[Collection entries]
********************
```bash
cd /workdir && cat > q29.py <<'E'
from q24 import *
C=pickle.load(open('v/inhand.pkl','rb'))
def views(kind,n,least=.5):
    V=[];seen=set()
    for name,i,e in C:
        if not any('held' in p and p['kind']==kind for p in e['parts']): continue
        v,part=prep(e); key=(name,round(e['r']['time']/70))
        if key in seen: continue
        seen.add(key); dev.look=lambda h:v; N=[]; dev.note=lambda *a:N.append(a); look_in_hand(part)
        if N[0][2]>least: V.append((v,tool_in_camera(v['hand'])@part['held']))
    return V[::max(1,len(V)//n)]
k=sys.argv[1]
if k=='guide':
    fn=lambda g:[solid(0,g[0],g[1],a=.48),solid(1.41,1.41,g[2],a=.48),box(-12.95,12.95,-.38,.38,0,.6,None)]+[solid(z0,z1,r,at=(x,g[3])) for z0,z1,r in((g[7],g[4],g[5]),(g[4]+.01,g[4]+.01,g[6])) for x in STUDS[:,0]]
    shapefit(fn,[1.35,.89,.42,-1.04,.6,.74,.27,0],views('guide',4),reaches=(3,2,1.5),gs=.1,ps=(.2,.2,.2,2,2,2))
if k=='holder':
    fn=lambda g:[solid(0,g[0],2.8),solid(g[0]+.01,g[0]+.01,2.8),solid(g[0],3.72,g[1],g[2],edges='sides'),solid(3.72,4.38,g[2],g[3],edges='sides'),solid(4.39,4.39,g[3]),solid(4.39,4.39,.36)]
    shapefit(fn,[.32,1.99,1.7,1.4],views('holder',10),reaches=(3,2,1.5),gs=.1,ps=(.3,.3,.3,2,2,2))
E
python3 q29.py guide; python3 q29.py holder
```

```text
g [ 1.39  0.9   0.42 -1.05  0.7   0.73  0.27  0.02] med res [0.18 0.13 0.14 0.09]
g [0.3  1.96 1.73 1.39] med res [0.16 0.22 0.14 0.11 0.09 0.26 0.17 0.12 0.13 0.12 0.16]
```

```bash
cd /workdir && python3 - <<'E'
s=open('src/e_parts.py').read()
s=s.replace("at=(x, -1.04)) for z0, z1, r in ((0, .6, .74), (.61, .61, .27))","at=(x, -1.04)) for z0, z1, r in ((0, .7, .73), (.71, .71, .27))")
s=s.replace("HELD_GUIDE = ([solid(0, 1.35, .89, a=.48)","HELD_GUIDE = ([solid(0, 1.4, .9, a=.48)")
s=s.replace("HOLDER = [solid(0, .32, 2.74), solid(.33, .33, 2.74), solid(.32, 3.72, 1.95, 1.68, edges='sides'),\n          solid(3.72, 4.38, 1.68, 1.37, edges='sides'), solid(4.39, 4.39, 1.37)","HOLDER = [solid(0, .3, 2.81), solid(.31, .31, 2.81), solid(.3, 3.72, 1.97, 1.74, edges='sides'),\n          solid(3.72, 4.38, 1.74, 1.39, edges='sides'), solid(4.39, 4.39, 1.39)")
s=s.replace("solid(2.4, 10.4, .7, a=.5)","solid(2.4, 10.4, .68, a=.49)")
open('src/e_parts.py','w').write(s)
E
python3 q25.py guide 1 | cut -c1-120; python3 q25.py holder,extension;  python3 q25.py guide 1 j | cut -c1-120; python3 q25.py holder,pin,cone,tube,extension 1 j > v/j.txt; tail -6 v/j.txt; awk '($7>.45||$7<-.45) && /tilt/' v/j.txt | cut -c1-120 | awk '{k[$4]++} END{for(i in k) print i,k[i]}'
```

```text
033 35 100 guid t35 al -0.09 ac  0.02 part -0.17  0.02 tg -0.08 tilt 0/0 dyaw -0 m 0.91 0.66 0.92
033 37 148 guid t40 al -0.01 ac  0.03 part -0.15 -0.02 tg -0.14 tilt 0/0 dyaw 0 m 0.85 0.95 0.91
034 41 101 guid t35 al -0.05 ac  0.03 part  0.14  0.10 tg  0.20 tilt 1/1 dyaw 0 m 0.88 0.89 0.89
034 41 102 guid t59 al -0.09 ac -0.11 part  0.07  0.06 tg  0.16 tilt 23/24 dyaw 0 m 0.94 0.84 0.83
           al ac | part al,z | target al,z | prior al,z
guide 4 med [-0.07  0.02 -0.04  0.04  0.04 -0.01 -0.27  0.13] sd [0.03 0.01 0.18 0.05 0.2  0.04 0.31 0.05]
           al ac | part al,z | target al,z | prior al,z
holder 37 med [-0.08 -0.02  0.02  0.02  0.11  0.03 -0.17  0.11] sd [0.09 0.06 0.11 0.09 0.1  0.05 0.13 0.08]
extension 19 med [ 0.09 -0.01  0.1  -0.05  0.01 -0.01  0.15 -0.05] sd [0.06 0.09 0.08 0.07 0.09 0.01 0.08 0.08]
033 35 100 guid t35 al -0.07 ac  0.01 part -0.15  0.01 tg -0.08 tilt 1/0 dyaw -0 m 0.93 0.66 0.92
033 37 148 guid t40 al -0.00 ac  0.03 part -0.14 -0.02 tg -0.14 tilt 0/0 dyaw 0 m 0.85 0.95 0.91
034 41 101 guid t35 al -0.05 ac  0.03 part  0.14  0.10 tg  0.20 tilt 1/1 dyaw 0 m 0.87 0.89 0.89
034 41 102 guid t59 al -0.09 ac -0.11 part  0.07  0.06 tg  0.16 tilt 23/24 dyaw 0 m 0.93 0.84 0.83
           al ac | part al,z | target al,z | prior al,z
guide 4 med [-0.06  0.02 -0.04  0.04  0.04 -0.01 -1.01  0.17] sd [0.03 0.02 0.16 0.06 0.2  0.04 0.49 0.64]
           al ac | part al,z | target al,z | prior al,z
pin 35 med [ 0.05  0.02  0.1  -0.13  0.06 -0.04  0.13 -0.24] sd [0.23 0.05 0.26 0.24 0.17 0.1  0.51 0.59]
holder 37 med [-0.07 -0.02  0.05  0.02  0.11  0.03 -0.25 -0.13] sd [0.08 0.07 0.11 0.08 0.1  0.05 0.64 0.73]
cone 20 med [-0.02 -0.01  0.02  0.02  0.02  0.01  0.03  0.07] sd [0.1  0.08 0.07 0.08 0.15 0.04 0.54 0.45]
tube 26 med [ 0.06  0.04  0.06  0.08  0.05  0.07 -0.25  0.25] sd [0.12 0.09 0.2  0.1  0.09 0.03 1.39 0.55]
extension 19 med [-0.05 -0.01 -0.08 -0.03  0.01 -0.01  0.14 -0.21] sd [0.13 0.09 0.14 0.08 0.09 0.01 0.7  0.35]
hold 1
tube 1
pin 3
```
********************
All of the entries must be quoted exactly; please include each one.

```bash
cd /workdir && cat > q29.py <<'E'
from q24 import *
C=pickle.load(open('v/inhand.pkl','rb'))
def views(kind,n,least=.5):
    V=[];seen=set()
    for name,i,e in C:
        if not any('held' in p and p['kind']==kind for p in e['parts']): continue
        v,part=prep(e); key=(name,round(e['r']['time']/70))
        if key in seen: continue
        seen.add(key); dev.look=lambda h:v; N=[]; dev.note=lambda *a:N.append(a); look_in_hand(part)
        if N[0][2]>least: V.append((v,tool_in_camera(v['hand'])@part['held']))
    return V[::max(1,len(V)//n)]
k=sys.argv[1]
if k=='guide':
    fn=lambda g:[solid(0,g[0],g[1],a=.48),solid(1.41,1.41,g[2],a=.48),box(-12.95,12.95,-.38,.38,0,.6,None)]+[solid(z0,z1,r,at=(x,g[3])) for z0,z1,r in((g[7],g[4],g[5]),(g[4]+.01,g[4]+.01,g[6])) for x in STUDS[:,0]]
    shapefit(fn,[1.35,.89,.42,-1.04,.6,.74,.27,0],views('guide',4),reaches=(3,2,1.5),gs=.1,ps=(.2,.2,.2,2,2,2))
if k=='holder':
    fn=lambda g:[solid(0,g[0],2.8),solid(g[0]+.01,g[0]+.01,2.8),solid(g[0],3.72,g[1],g[2],edges='sides'),solid(3.72,4.38,g[2],g[3],edges='sides'),solid(4.39,4.39,g[3]),solid(4.39,4.39,.36)]
    shapefit(fn,[.32,1.99,1.7,1.4],views('holder',10),reaches=(3,2,1.5),gs=.1,ps=(.3,.3,.3,2,2,2))
E
python3 q29.py guide; python3 q29.py holder
```

```text
g [ 1.39  0.9   0.42 -1.05  0.7   0.73  0.27  0.02] med res [0.18 0.13 0.14 0.09]
g [0.3  1.96 1.73 1.39] med res [0.16 0.22 0.14 0.11 0.09 0.26 0.17 0.12 0.13 0.12 0.16]
```

```bash
cd /workdir && python3 - <<'E'
s=open('src/e_parts.py').read()
s=s.replace("at=(x, -1.04)) for z0, z1, r in ((0, .6, .74), (.61, .61, .27))","at=(x, -1.04)) for z0, z1, r in ((0, .7, .73), (.71, .71, .27))")
s=s.replace("HELD_GUIDE = ([solid(0, 1.35, .89, a=.48)","HELD_GUIDE = ([solid(0, 1.4, .9, a=.48)")
s=s.replace("HOLDER = [solid(0, .32, 2.74), solid(.33, .33, 2.74), solid(.32, 3.72, 1.95, 1.68, edges='sides'),\n          solid(3.72, 4.38, 1.68, 1.37, edges='sides'), solid(4.39, 4.39, 1.37)","HOLDER = [solid(0, .3, 2.81), solid(.31, .31, 2.81), solid(.3, 3.72, 1.97, 1.74, edges='sides'),\n          solid(3.72, 4.38, 1.74, 1.39, edges='sides'), solid(4.39, 4.39, 1.39)")
s=s.replace("solid(2.4, 10.4, .7, a=.5)","solid(2.4, 10.4, .68, a=.49)")
open('src/e_parts.py','w').write(s)
E
python3 q25.py guide 1 | cut -c1-120; python3 q25.py holder,extension;  python3 q25.py guide 1 j | cut -c1-120; python3 q25.py holder,pin,cone,tube,extension 1 j > v/j.txt; tail -6 v/j.txt; awk '($7>.45||$7<-.45) && /tilt/' v/j.txt | cut -c1-120 | awk '{k[$4]++} END{for(i in k) print i,k[i]}'
```

```text
033 35 100 guid t35 al -0.09 ac  0.02 part -0.17  0.02 tg -0.08 tilt 0/0 dyaw -0 m 0.91 0.66 0.92
033 37 148 guid t40 al -0.01 ac  0.03 part -0.15 -0.02 tg -0.14 tilt 0/0 dyaw 0 m 0.85 0.95 0.91
034 41 101 guid t35 al -0.05 ac  0.03 part  0.14  0.10 tg  0.20 tilt 1/1 dyaw 0 m 0.88 0.89 0.89
034 41 102 guid t59 al -0.09 ac -0.11 part  0.07  0.06 tg  0.16 tilt 23/24 dyaw 0 m 0.94 0.84 0.83
           al ac | part al,z | target al,z | prior al,z
guide 4 med [-0.07  0.02 -0.04  0.04  0.04 -0.01 -0.27  0.13] sd [0.03 0.01 0.18 0.05 0.2  0.04 0.31 0.05]
           al ac | part al,z | target al,z | prior al,z
holder 37 med [-0.08 -0.02  0.02  0.02  0.11  0.03 -0.17  0.11] sd [0.09 0.06 0.11 0.09 0.1  0.05 0.13 0.08]
extension 19 med [ 0.09 -0.01  0.1  -0.05  0.01 -0.01  0.15 -0.05] sd [0.06 0.09 0.08 0.07 0.09 0.01 0.08 0.08]
033 35 100 guid t35 al -0.07 ac  0.01 part -0.15  0.01 tg -0.08 tilt 1/0 dyaw -0 m 0.93 0.66 0.92
033 37 148 guid t40 al -0.00 ac  0.03 part -0.14 -0.02 tg -0.14 tilt 0/0 dyaw 0 m 0.85 0.95 0.91
034 41 101 guid t35 al -0.05 ac  0.03 part  0.14  0.10 tg  0.20 tilt 1/1 dyaw 0 m 0.87 0.89 0.89
034 41 102 guid t59 al -0.09 ac -0.11 part  0.07  0.06 tg  0.16 tilt 23/24 dyaw 0 m 0.93 0.84 0.83
           al ac | part al,z | target al,z | prior al,z
guide 4 med [-0.06  0.02 -0.04  0.04  0.04 -0.01 -1.01  0.17] sd [0.03 0.02 0.16 0.06 0.2  0.04 0.49 0.64]
           al ac | part al,z | target al,z | prior al,z
pin 35 med [ 0.05  0.02  0.1  -0.13  0.06 -0.04  0.13 -0.24] sd [0.23 0.05 0.26 0.24 0.17 0.1  0.51 0.59]
holder 37 med [-0.07 -0.02  0.05  0.02  0.11  0.03 -0.25 -0.13] sd [0.08 0.07 0.11 0.08 0.1  0.05 0.64 0.73]
cone 20 med [-0.02 -0.01  0.02  0.02  0.02  0.01  0.03  0.07] sd [0.1  0.08 0.07 0.08 0.15 0.04 0.54 0.45]
tube 26 med [ 0.06  0.04  0.06  0.08  0.05  0.07 -0.25  0.25] sd [0.12 0.09 0.2  0.1  0.09 0.03 1.39 0.55]
extension 19 med [-0.05 -0.01 -0.08 -0.03  0.01 -0.01  0.14 -0.21] sd [0.13 0.09 0.14 0.08 0.09 0.01 0.7  0.35]
hold 1
tube 1
pin 3
```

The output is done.